Last week, I chose the awkward route in joining SA Larsen's weekly YA Teen Tuesday meme:
I kind of bashed YA. Not in a *bad* way {I hope}. But there was some truth I had to get out up front, lest I lie through my teeth later.
Not all YA is my cup of tea.
So, now, the real question remains:
Why on earth do I continue to read and write it?
Well.
I believe there are two distinct routes in which YA can go {this is personal conjecture, by the way. I wouldn't go writing papers on it, or anything}.
First we have what I call, "The Twilight Zone." Har har.
Disclaimer: I'm not trying to fart all over Twilight, here. I haven't even read it; I don't have the right. But, let's be honest. After Twilight, a sector of the YA market exploded. Suddenly, focus shifted to the paranormal romances, the love triangles, the star-cross-ed-ness of said love triangles, and the abundance of hot people. After The Hunger Games, that focus expanded to include dystopian societies, their star-crossed-lover-triangles, and also their hot people. THESE ARE NOT INHERENTLY BAD THINGS. They are tried and true in marketing. We eat this stuff up. We have the potential to find great reads, here.
The truth of the matter is, however, that this is not usually my kind of "great read." I don't instinctively gravitate toward romance. I roll my eyes at most supernatural beings. I'm okay with hot people, I guess, but what about the rest of us?
And, frankly, dystopia is hanging on by its over-worked, under-fed fingernails {assuming humans are still allowed fingernails}.

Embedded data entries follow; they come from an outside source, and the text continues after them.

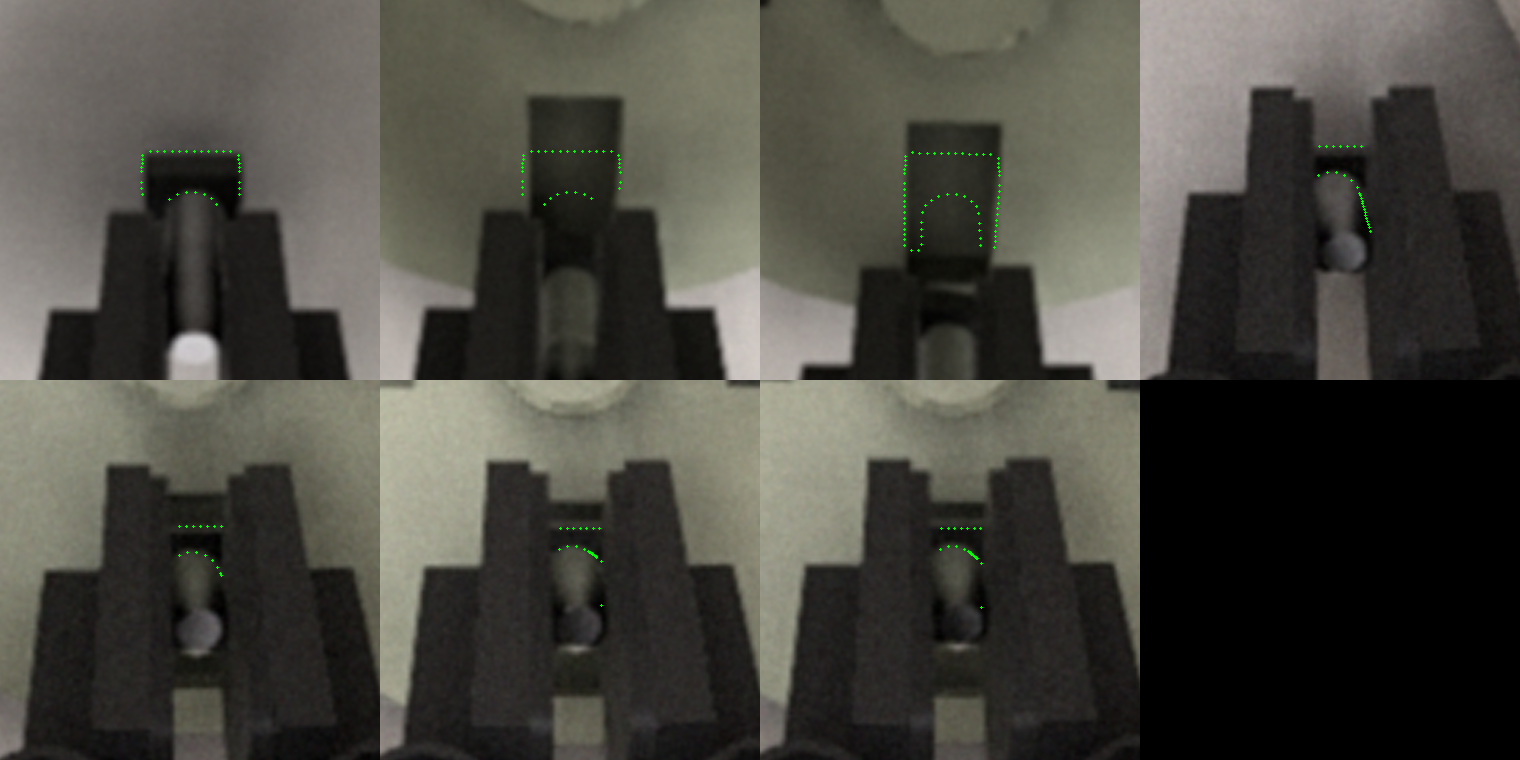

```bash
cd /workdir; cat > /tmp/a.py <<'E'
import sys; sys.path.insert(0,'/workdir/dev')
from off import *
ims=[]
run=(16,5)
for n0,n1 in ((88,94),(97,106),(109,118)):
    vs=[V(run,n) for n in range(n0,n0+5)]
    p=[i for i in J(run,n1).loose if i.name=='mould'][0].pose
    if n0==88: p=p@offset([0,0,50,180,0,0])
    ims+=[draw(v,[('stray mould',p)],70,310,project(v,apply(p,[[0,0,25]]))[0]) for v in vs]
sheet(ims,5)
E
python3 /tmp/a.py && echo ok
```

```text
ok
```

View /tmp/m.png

This is what I would consider the popular YA world. Nothing wrong with it. Lots of people love it.
I tend to have a hard time with it.
The second route is, as Misha said in her comment last week,
"YA that doesn't try to be YA."
{Meaning, I think, the fads in YA.}
These are the books that I feel would have existed anyway, without the great big door being opened {I like the door, I promise I do. I just don't spend most of my time... standing in it}. I would place The Hunger Games here, though some might disagree. Harry Potter lives here. I would include recent classics like The Book Thief {seriously, who needs a fictional dystopian society when you could have Nazi Germany?}. Probably anything by John Green. Or Laini Taylor. Or Patrick Ness.
Books that came before the explosion belong here, too, of course. The Giver. I Capture the Castle. Life of Pi. The Goose Girl. Narnia.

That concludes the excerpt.